Port of Waterford looking forward to summer cruises

The Celebrity Silhouette, with 1500 crew and a capacity for 2850 passengers, will drop anchor off Dunmore East on Saturday, June 13th and Thursday, August 13th.

The Celebrity Silhouette, with 1500 crew and a capacity for 2850 passengers, will drop anchor off Dunmore East on Saturday, June 13th and Thursday, August 13th.

A total of 17 cruise ship visits, with the potential to carry 14,000 passengers, are scheduled to drop anchor in Waterford between May and September.

Five of the visits shall see ships berthed on the city’s North Quay, the Port of Waterford at Belview is set to receive four passenger vessels while Dunmore East will accommodate eight cruise ships, and tourists aplenty!

The season begins on Tuesday, May 19th when the Ocean Diamond (250 passengers, 100 crew) docks on the North Quay, while the Sea Adventurer (122 passengers, 77 crew) will arrive at Dunmore East on May 21st.

On Tuesday, May 26th, the 90-metre long Island Sky (118 passengers, 78 crew) arrives on the North Quay (it shall return on June 18th) while the Seven Seas Voyager (700 passengers, 451 crew) will dock at Belview on Monday, June 8th.

On Saturday, June 13th, the 315-metre Celebrity Silhouette (2850 passengers, 1500 crew) makes the first of two summer visits to Dunmore East, the other being on Thursday, August 13th.

June will be the busiest month of the cruise season, with four vessels anchoring at Dunmore, with two respective sailings each due into the North Quay and Belview.

Two cruise ships are due at Dunmore in July, namely the Crystal Serenity (1096 passengers, 655 crew) on the 27th and the Marina (1258 passengers, 800 crew) on Friday, July 31st.

In addition to the Celebrity Silhouette, the Voyager (556 passengers, 215 crew) and Silver Cloud (296 passengers, 222 crew) will dock locally in August, on the 27th and 29th respectively.

The final cruise ship of the tourist season shall arrive at Belview on Monday, September 14th in the guise of the Black Watch (820 passengers, 330 crew).

The Port of Waterford, now under the Chairmanship of Des Whelan, is the fourth largest port in the Republic.
The Port can, as Mr Whelan told the Oireachtas Committee on Transport and Communications, “cater for ships of up to 4,000 tonnes and 190 metres in length.
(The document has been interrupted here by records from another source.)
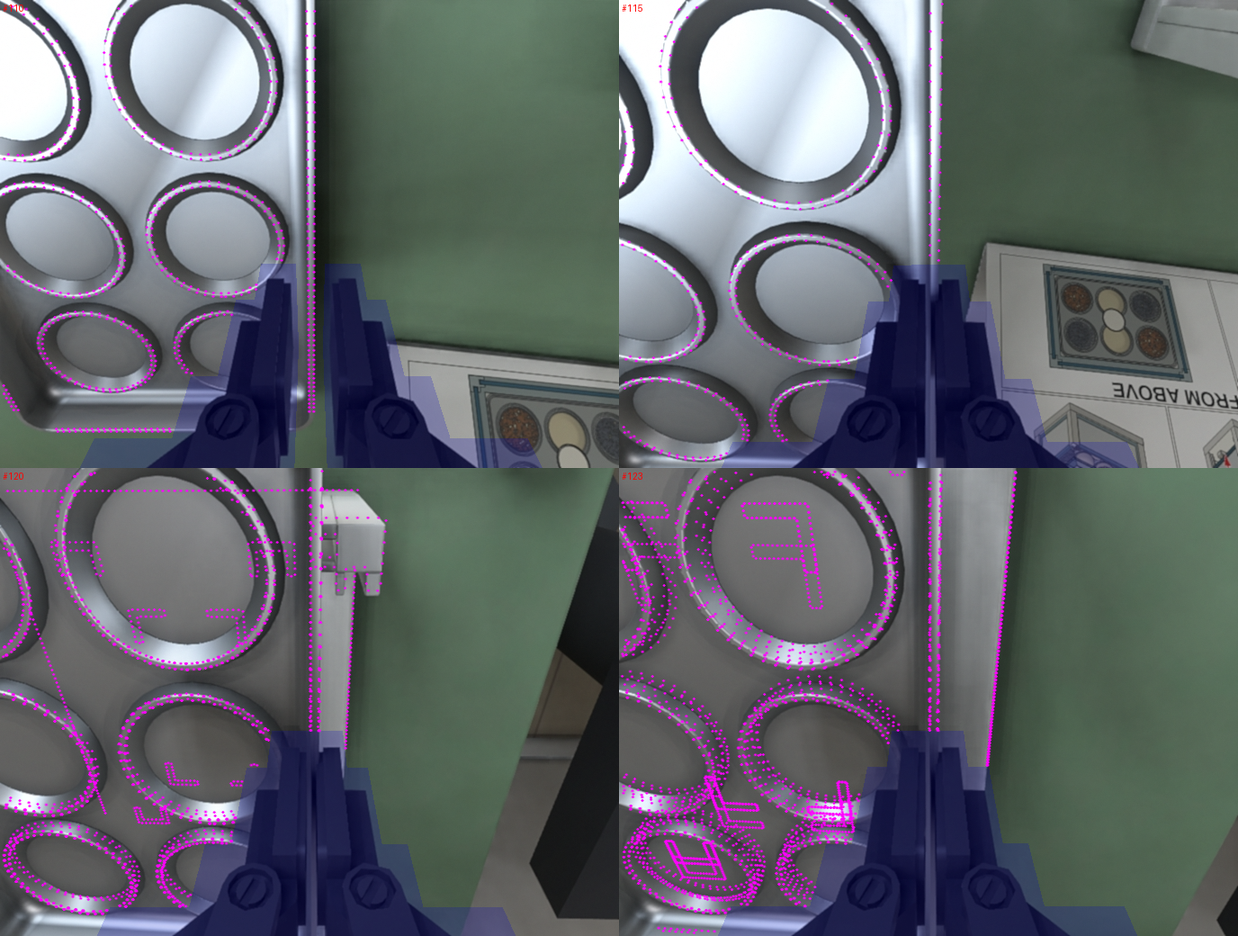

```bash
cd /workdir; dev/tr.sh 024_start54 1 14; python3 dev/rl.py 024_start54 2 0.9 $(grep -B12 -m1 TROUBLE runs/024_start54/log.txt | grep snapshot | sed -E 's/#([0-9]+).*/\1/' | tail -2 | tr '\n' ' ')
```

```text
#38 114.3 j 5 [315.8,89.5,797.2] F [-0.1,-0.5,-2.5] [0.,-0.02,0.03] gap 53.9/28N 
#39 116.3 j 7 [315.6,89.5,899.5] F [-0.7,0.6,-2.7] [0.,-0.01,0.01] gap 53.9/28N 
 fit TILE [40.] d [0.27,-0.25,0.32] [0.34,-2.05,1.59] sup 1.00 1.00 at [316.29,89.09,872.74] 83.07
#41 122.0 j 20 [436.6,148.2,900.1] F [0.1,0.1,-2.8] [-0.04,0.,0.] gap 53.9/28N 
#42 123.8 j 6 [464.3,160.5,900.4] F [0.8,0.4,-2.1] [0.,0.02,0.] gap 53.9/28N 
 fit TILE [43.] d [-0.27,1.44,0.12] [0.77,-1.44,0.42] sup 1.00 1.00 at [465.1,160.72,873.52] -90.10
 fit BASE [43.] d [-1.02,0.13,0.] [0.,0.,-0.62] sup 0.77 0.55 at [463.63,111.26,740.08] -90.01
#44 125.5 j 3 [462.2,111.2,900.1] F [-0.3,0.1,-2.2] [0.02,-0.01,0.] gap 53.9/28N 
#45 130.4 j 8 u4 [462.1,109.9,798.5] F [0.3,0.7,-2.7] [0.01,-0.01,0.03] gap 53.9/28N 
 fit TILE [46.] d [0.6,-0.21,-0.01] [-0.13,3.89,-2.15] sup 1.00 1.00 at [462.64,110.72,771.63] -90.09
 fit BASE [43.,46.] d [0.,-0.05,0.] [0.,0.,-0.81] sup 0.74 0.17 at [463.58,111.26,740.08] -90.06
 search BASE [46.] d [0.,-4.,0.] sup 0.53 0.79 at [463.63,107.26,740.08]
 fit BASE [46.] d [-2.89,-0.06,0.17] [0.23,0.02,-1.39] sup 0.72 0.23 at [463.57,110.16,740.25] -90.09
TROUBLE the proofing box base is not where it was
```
Ships carrying loads of up to 20,000 tonnes are common and ships with a draft of up to nine metres can be catered for either side of high tide. The port is currently served by a twice-weekly container vessel service to Rotterdam, via Dublin and Cork”.

Addressing the Committee on September 17th last, Mr Whelan stated: “Waterford Port has the full support of Kilkenny County Council and Waterford City and County Council, along with other key public and private sector stakeholders. There is no doubt that a thriving port can facilitate economic recovery in the south east while benefitting from increased overseas trade.

“The Port of Waterford depends on imports and exports and, like many businesses in the south east, it was severely affected by the recession. Turnover peaked in 2008 at €12 million and revenues are now at half that figure.

“Waterford Port made a loss from 2009 to 2012 but following a major restructuring, which saw staff numbers reduced from 49 to 27, the port made a profit of over €900,000 in 2013. This compares to a loss of €1.2 million in 2012.

“Tonnage through the port of Waterford in 2013 amounted to 1,430,000 tonnes and the port’s share of the bulk market in Ireland increased last year to three per cent.”

Mr Whelan added: “The port does face many challenges. It carries a substantial pension deficit, which now stands at €7.2 million. That has reduced over the past three years from €10.9 million.

“Following the storms of (January and February 2014), dredging costs (have) doubled for 2014 and 2015. The port must also replace its current CEO, Stan McIlvenny, who retires (this year) and it is to be hoped that the remuneration package will allow a high-quality successor to be secured.”

While not having the deep water city centre berthing advantages which the ports of Dublin, Cork and Belfast can boast of, one would expect the new Chief Executive, when appointed, to work closely with Mr Whelan and the Board when it comes to boosting cruise visits.

This season, Dublin Port will accommodate 82 passenger vessels during the traditional April-September tourist season, while Cork is scheduled for 54 cruise arrivals. Belfast, in the midst of a tourism boom, is due to host approximately 100 cruise ships this year alone.